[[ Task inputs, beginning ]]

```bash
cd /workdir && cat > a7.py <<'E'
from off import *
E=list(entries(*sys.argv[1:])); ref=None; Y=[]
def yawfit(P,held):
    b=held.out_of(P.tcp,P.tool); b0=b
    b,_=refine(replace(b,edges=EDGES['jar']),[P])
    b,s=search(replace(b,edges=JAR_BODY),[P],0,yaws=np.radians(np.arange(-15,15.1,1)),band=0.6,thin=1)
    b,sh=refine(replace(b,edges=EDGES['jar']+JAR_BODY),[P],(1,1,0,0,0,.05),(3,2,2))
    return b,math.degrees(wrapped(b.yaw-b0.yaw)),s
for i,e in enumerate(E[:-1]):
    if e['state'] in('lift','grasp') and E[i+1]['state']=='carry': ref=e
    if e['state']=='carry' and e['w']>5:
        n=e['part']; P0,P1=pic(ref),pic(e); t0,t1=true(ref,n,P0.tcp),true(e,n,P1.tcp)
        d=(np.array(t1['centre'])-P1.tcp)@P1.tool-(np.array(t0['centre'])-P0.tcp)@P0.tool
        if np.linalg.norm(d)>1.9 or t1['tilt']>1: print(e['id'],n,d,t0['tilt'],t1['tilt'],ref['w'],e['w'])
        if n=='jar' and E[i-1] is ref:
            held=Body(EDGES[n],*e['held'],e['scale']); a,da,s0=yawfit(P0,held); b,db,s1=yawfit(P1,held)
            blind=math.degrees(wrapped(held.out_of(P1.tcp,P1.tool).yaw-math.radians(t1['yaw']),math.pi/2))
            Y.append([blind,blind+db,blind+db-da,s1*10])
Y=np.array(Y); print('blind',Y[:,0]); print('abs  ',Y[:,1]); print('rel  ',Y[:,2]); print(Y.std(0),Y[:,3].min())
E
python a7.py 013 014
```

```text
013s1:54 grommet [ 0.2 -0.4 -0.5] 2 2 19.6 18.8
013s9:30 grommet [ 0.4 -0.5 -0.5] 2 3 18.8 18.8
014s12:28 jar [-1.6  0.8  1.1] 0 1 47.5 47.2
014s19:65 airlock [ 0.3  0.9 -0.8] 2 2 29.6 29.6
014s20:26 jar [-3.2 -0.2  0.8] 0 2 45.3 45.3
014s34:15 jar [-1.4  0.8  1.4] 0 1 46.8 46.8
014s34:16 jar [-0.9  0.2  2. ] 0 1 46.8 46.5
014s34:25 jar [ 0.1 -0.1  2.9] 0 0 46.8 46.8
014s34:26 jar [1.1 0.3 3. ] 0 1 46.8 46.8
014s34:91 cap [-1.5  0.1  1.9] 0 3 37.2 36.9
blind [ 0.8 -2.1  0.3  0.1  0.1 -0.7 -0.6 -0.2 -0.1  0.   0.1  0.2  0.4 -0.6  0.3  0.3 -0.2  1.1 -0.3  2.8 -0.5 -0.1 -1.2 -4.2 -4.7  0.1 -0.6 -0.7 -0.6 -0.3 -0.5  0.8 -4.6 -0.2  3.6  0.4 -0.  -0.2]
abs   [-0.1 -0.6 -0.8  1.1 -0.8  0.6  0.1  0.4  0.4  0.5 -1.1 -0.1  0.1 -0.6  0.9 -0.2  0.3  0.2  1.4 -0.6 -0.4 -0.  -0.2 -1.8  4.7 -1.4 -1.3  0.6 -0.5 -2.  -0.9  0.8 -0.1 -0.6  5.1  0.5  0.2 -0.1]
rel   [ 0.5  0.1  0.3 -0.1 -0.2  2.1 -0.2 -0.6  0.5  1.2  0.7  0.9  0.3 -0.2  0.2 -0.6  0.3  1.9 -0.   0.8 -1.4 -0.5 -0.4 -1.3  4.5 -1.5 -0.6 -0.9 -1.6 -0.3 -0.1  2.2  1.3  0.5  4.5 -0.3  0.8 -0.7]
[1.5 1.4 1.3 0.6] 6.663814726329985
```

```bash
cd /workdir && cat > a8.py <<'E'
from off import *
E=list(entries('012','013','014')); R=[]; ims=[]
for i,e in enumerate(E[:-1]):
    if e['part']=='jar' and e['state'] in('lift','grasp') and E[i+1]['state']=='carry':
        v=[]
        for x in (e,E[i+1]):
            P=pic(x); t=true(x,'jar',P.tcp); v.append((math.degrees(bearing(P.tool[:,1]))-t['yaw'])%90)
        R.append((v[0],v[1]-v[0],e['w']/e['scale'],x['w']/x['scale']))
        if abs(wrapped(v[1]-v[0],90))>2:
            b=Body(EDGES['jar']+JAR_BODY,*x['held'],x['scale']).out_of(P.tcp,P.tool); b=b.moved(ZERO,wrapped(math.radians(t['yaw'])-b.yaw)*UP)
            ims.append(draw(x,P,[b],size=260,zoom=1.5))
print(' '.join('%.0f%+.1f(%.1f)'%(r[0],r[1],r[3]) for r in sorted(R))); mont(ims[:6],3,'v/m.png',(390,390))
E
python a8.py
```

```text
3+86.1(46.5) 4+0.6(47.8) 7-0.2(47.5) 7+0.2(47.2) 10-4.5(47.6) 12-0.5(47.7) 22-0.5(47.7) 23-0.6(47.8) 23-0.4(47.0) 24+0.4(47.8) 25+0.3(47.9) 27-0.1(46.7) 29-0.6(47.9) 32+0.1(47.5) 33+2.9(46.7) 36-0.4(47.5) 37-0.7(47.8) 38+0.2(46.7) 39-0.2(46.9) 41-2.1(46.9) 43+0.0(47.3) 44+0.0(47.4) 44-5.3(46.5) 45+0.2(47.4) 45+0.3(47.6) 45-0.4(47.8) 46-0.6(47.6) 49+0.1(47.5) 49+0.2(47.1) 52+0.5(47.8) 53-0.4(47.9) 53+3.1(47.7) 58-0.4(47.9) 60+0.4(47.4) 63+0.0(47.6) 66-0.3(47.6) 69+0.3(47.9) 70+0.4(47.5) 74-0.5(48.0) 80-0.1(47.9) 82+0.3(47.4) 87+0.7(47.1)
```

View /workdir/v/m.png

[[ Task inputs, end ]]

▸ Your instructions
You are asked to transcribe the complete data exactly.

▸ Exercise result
```bash
cd /workdir && cat > a7.py <<'E'
from off import *
E=list(entries(*sys.argv[1:])); ref=None; Y=[]
def yawfit(P,held):
    b=held.out_of(P.tcp,P.tool); b0=b
    b,_=refine(replace(b,edges=EDGES['jar']),[P])
    b,s=search(replace(b,edges=JAR_BODY),[P],0,yaws=np.radians(np.arange(-15,15.1,1)),band=0.6,thin=1)
    b,sh=refine(replace(b,edges=EDGES['jar']+JAR_BODY),[P],(1,1,0,0,0,.05),(3,2,2))
    return b,math.degrees(wrapped(b.yaw-b0.yaw)),s
for i,e in enumerate(E[:-1]):
    if e['state'] in('lift','grasp') and E[i+1]['state']=='carry': ref=e
    if e['state']=='carry' and e['w']>5:
        n=e['part']; P0,P1=pic(ref),pic(e); t0,t1=true(ref,n,P0.tcp),true(e,n,P1.tcp)
        d=(np.array(t1['centre'])-P1.tcp)@P1.tool-(np.array(t0['centre'])-P0.tcp)@P0.tool
        if np.linalg.norm(d)>1.9 or t1['tilt']>1: print(e['id'],n,d,t0['tilt'],t1['tilt'],ref['w'],e['w'])
        if n=='jar' and E[i-1] is ref:
            held=Body(EDGES[n],*e['held'],e['scale']); a,da,s0=yawfit(P0,held); b,db,s1=yawfit(P1,held)
            blind=math.degrees(wrapped(held.out_of(P1.tcp,P1.tool).yaw-math.radians(t1['yaw']),math.pi/2))
            Y.append([blind,blind+db,blind+db-da,s1*10])
Y=np.array(Y); print('blind',Y[:,0]); print('abs  ',Y[:,1]); print('rel  ',Y[:,2]); print(Y.std(0),Y[:,3].min())
E
python a7.py 013 014
```

```text
013s1:54 grommet [ 0.2 -0.4 -0.5] 2 2 19.6 18.8
013s9:30 grommet [ 0.4 -0.5 -0.5] 2 3 18.8 18.8
014s12:28 jar [-1.6  0.8  1.1] 0 1 47.5 47.2
014s19:65 airlock [ 0.3  0.9 -0.8] 2 2 29.6 29.6
014s20:26 jar [-3.2 -0.2  0.8] 0 2 45.3 45.3
014s34:15 jar [-1.4  0.8  1.4] 0 1 46.8 46.8
014s34:16 jar [-0.9  0.2  2. ] 0 1 46.8 46.5
014s34:25 jar [ 0.1 -0.1  2.9] 0 0 46.8 46.8
014s34:26 jar [1.1 0.3 3. ] 0 1 46.8 46.8
014s34:91 cap [-1.5  0.1  1.9] 0 3 37.2 36.9
blind [ 0.8 -2.1  0.3  0.1  0.1 -0.7 -0.6 -0.2 -0.1  0.   0.1  0.2  0.4 -0.6  0.3  0.3 -0.2  1.1 -0.3  2.8 -0.5 -0.1 -1.2 -4.2 -4.7  0.1 -0.6 -0.7 -0.6 -0.3 -0.5  0.8 -4.6 -0.2  3.6  0.4 -0.  -0.2]
abs   [-0.1 -0.6 -0.8  1.1 -0.8  0.6  0.1  0.4  0.4  0.5 -1.1 -0.1  0.1 -0.6  0.9 -0.2  0.3  0.2  1.4 -0.6 -0.4 -0.  -0.2 -1.8  4.7 -1.4 -1.3  0.6 -0.5 -2.  -0.9  0.8 -0.1 -0.6  5.1  0.5  0.2 -0.1]
rel   [ 0.5  0.1  0.3 -0.1 -0.2  2.1 -0.2 -0.6  0.5  1.2  0.7  0.9  0.3 -0.2  0.2 -0.6  0.3  1.9 -0.   0.8 -1.4 -0.5 -0.4 -1.3  4.5 -1.5 -0.6 -0.9 -1.6 -0.3 -0.1  2.2  1.3  0.5  4.5 -0.3  0.8 -0.7]
[1.5 1.4 1.3 0.6] 6.663814726329985
```

```bash
cd /workdir && cat > a8.py <<'E'
from off import *
E=list(entries('012','013','014')); R=[]; ims=[]
for i,e in enumerate(E[:-1]):
    if e['part']=='jar' and e['state'] in('lift','grasp') and E[i+1]['state']=='carry':
        v=[]
        for x in (e,E[i+1]):
            P=pic(x); t=true(x,'jar',P.tcp); v.append((math.degrees(bearing(P.tool[:,1]))-t['yaw'])%90)
        R.append((v[0],v[1]-v[0],e['w']/e['scale'],x['w']/x['scale']))
        if abs(wrapped(v[1]-v[0],90))>2:
            b=Body(EDGES['jar']+JAR_BODY,*x['held'],x['scale']).out_of(P.tcp,P.tool); b=b.moved(ZERO,wrapped(math.radians(t['yaw'])-b.yaw)*UP)
            ims.append(draw(x,P,[b],size=260,zoom=1.5))
print(' '.join('%.0f%+.1f(%.1f)'%(r[0],r[1],r[3]) for r in sorted(R))); mont(ims[:6],3,'v/m.png',(390,390))
E
python a8.py
```

```text
3+86.1(46.5) 4+0.6(47.8) 7-0.2(47.5) 7+0.2(47.2) 10-4.5(47.6) 12-0.5(47.7) 22-0.5(47.7) 23-0.6(47.8) 23-0.4(47.0) 24+0.4(47.8) 25+0.3(47.9) 27-0.1(46.7) 29-0.6(47.9) 32+0.1(47.5) 33+2.9(46.7) 36-0.4(47.5) 37-0.7(47.8) 38+0.2(46.7) 39-0.2(46.9) 41-2.1(46.9) 43+0.0(47.3) 44+0.0(47.4) 44-5.3(46.5) 45+0.2(47.4) 45+0.3(47.6) 45-0.4(47.8) 46-0.6(47.6) 49+0.1(47.5) 49+0.2(47.1) 52+0.5(47.8) 53-0.4(47.9) 53+3.1(47.7) 58-0.4(47.9) 60+0.4(47.4) 63+0.0(47.6) 66-0.3(47.6) 69+0.3(47.9) 70+0.4(47.5) 74-0.5(48.0) 80-0.1(47.9) 82+0.3(47.4) 87+0.7(47.1)
```

View /workdir/v/m.png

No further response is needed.